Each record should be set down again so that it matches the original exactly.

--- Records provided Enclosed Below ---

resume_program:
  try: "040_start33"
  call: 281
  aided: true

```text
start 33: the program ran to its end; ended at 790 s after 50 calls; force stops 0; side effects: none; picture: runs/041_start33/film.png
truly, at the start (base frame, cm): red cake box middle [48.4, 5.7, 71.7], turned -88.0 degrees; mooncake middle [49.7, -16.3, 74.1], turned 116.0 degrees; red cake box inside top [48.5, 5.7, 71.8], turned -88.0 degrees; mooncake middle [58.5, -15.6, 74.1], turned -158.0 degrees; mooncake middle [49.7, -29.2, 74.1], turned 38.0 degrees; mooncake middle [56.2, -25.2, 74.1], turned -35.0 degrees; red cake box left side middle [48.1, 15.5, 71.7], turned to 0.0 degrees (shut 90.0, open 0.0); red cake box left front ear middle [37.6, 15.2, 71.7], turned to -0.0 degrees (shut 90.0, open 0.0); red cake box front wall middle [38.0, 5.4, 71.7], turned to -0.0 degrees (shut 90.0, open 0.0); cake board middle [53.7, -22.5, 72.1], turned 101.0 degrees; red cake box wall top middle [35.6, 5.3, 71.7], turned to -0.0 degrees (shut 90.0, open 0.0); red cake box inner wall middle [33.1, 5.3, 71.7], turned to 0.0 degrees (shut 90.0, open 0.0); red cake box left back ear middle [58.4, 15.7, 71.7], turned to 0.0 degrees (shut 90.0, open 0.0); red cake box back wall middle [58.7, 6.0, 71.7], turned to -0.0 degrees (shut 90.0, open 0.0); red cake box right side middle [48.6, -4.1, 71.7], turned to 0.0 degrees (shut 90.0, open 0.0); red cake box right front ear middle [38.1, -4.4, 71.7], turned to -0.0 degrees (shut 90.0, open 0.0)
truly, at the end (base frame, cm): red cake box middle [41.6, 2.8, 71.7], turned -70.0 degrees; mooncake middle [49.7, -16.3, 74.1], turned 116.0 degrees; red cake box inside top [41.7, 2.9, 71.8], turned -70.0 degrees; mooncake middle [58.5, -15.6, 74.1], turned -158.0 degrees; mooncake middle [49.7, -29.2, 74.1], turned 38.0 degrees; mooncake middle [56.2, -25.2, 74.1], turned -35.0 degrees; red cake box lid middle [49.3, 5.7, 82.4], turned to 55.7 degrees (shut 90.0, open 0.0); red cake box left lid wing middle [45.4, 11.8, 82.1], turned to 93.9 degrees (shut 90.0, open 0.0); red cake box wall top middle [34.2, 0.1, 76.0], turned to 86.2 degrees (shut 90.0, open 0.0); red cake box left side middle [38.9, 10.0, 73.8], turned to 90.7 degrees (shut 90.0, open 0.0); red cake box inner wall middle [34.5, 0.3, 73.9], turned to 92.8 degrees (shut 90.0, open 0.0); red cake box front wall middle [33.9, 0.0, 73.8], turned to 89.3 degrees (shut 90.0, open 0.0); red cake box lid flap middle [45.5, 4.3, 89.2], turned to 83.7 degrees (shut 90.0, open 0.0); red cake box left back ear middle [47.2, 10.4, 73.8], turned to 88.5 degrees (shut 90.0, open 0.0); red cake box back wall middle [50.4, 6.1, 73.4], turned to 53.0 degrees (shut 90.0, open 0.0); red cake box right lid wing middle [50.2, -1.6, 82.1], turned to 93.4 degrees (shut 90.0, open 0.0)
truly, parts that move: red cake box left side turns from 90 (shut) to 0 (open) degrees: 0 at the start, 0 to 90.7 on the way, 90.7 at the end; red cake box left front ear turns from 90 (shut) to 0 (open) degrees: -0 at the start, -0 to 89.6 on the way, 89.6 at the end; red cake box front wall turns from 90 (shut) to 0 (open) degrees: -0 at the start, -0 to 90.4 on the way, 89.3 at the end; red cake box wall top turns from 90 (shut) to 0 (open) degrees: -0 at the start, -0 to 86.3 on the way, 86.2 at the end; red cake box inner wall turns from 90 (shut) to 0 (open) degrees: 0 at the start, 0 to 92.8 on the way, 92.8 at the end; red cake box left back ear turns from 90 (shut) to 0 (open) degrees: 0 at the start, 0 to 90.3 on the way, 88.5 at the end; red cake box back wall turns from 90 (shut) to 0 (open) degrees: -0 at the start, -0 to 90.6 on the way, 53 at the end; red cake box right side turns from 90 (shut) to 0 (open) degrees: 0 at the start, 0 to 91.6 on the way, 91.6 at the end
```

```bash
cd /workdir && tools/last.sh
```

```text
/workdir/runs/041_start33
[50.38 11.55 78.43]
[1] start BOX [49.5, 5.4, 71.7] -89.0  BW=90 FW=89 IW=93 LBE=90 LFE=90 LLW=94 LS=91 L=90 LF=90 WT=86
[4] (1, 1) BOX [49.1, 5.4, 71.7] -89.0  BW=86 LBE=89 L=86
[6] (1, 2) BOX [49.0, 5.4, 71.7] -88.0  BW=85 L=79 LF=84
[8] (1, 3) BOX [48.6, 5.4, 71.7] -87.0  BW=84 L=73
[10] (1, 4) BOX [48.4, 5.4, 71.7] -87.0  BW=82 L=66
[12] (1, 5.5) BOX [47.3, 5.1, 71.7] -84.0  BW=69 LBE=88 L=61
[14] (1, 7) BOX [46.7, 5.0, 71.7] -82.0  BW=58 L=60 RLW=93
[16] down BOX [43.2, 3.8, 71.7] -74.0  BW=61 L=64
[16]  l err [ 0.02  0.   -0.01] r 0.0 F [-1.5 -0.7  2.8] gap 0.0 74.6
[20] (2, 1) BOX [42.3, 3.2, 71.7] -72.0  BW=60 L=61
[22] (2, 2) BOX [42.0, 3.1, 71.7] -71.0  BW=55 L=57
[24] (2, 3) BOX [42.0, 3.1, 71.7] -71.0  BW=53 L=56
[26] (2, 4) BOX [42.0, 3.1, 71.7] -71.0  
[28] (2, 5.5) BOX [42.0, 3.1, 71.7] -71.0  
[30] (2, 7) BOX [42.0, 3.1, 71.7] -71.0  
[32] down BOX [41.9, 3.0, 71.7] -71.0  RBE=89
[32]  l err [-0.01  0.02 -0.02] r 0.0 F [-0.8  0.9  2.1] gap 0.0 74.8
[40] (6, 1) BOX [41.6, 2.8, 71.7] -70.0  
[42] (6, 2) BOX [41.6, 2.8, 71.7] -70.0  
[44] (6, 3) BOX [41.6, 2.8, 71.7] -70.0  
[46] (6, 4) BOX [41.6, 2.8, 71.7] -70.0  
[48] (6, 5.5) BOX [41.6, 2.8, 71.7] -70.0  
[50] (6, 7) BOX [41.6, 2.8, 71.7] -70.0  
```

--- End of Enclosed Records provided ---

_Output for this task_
resume_program:
  try: "040_start33"
  call: 281
  aided: true

```text
start 33: the program ran to its end; ended at 790 s after 50 calls; force stops 0; side effects: none; picture: runs/041_start33/film.png
truly, at the start (base frame, cm): red cake box middle [48.4, 5.7, 71.7], turned -88.0 degrees; mooncake middle [49.7, -16.3, 74.1], turned 116.0 degrees; red cake box inside top [48.5, 5.7, 71.8], turned -88.0 degrees; mooncake middle [58.5, -15.6, 74.1], turned -158.0 degrees; mooncake middle [49.7, -29.2, 74.1], turned 38.0 degrees; mooncake middle [56.2, -25.2, 74.1], turned -35.0 degrees; red cake box left side middle [48.1, 15.5, 71.7], turned to 0.0 degrees (shut 90.0, open 0.0); red cake box left front ear middle [37.6, 15.2, 71.7], turned to -0.0 degrees (shut 90.0, open 0.0); red cake box front wall middle [38.0, 5.4, 71.7], turned to -0.0 degrees (shut 90.0, open 0.0); cake board middle [53.7, -22.5, 72.1], turned 101.0 degrees; red cake box wall top middle [35.6, 5.3, 71.7], turned to -0.0 degrees (shut 90.0, open 0.0); red cake box inner wall middle [33.1, 5.3, 71.7], turned to 0.0 degrees (shut 90.0, open 0.0); red cake box left back ear middle [58.4, 15.7, 71.7], turned to 0.0 degrees (shut 90.0, open 0.0); red cake box back wall middle [58.7, 6.0, 71.7], turned to -0.0 degrees (shut 90.0, open 0.0); red cake box right side middle [48.6, -4.1, 71.7], turned to 0.0 degrees (shut 90.0, open 0.0); red cake box right front ear middle [38.1, -4.4, 71.7], turned to -0.0 degrees (shut 90.0, open 0.0)
truly, at the end (base frame, cm): red cake box middle [41.6, 2.8, 71.7], turned -70.0 degrees; mooncake middle [49.7, -16.3, 74.1], turned 116.0 degrees; red cake box inside top [41.7, 2.9, 71.8], turned -70.0 degrees; mooncake middle [58.5, -15.6, 74.1], turned -158.0 degrees; mooncake middle [49.7, -29.2, 74.1], turned 38.0 degrees; mooncake middle [56.2, -25.2, 74.1], turned -35.0 degrees; red cake box lid middle [49.3, 5.7, 82.4], turned to 55.7 degrees (shut 90.0, open 0.0); red cake box left lid wing middle [45.4, 11.8, 82.1], turned to 93.9 degrees (shut 90.0, open 0.0); red cake box wall top middle [34.2, 0.1, 76.0], turned to 86.2 degrees (shut 90.0, open 0.0); red cake box left side middle [38.9, 10.0, 73.8], turned to 90.7 degrees (shut 90.0, open 0.0); red cake box inner wall middle [34.5, 0.3, 73.9], turned to 92.8 degrees (shut 90.0, open 0.0); red cake box front wall middle [33.9, 0.0, 73.8], turned to 89.3 degrees (shut 90.0, open 0.0); red cake box lid flap middle [45.5, 4.3, 89.2], turned to 83.7 degrees (shut 90.0, open 0.0); red cake box left back ear middle [47.2, 10.4, 73.8], turned to 88.5 degrees (shut 90.0, open 0.0); red cake box back wall middle [50.4, 6.1, 73.4], turned to 53.0 degrees (shut 90.0, open 0.0); red cake box right lid wing middle [50.2, -1.6, 82.1], turned to 93.4 degrees (shut 90.0, open 0.0)
truly, parts that move: red cake box left side turns from 90 (shut) to 0 (open) degrees: 0 at the start, 0 to 90.7 on the way, 90.7 at the end; red cake box left front ear turns from 90 (shut) to 0 (open) degrees: -0 at the start, -0 to 89.6 on the way, 89.6 at the end; red cake box front wall turns from 90 (shut) to 0 (open) degrees: -0 at the start, -0 to 90.4 on the way, 89.3 at the end; red cake box wall top turns from 90 (shut) to 0 (open) degrees: -0 at the start, -0 to 86.3 on the way, 86.2 at the end; red cake box inner wall turns from 90 (shut) to 0 (open) degrees: 0 at the start, 0 to 92.8 on the way, 92.8 at the end; red cake box left back ear turns from 90 (shut) to 0 (open) degrees: 0 at the start, 0 to 90.3 on the way, 88.5 at the end; red cake box back wall turns from 90 (shut) to 0 (open) degrees: -0 at the start, -0 to 90.6 on the way, 53 at the end; red cake box right side turns from 90 (shut) to 0 (open) degrees: 0 at the start, 0 to 91.6 on the way, 91.6 at the end
```

```bash
cd /workdir && tools/last.sh
```

```text
/workdir/runs/041_start33
[50.38 11.55 78.43]
[1] start BOX [49.5, 5.4, 71.7] -89.0  BW=90 FW=89 IW=93 LBE=90 LFE=90 LLW=94 LS=91 L=90 LF=90 WT=86
[4] (1, 1) BOX [49.1, 5.4, 71.7] -89.0  BW=86 LBE=89 L=86
[6] (1, 2) BOX [49.0, 5.4, 71.7] -88.0  BW=85 L=79 LF=84
[8] (1, 3) BOX [48.6, 5.4, 71.7] -87.0  BW=84 L=73
[10] (1, 4) BOX [48.4, 5.4, 71.7] -87.0  BW=82 L=66
[12] (1, 5.5) BOX [47.3, 5.1, 71.7] -84.0  BW=69 LBE=88 L=61
[14] (1, 7) BOX [46.7, 5.0, 71.7] -82.0  BW=58 L=60 RLW=93
[16] down BOX [43.2, 3.8, 71.7] -74.0  BW=61 L=64
[16]  l err [ 0.02  0.   -0.01] r 0.0 F [-1.5 -0.7  2.8] gap 0.0 74.6
[20] (2, 1) BOX [42.3, 3.2, 71.7] -72.0  BW=60 L=61
[22] (2, 2) BOX [42.0, 3.1, 71.7] -71.0  BW=55 L=57
[24] (2, 3) BOX [42.0, 3.1, 71.7] -71.0  BW=53 L=56
[26] (2, 4) BOX [42.0, 3.1, 71.7] -71.0  
[28] (2, 5.5) BOX [42.0, 3.1, 71.7] -71.0  
[30] (2, 7) BOX [42.0, 3.1, 71.7] -71.0  
[32] down BOX [41.9, 3.0, 71.7] -71.0  RBE=89
[32]  l err [-0.01  0.02 -0.02] r 0.0 F [-0.8  0.9  2.1] gap 0.0 74.8
[40] (6, 1) BOX [41.6, 2.8, 71.7] -70.0  
[42] (6, 2) BOX [41.6, 2.8, 71.7] -70.0  
[44] (6, 3) BOX [41.6, 2.8, 71.7] -70.0  
[46] (6, 4) BOX [41.6, 2.8, 71.7] -70.0  
[48] (6, 5.5) BOX [41.6, 2.8, 71.7] -70.0  
[50] (6, 7) BOX [41.6, 2.8, 71.7] -70.0  
```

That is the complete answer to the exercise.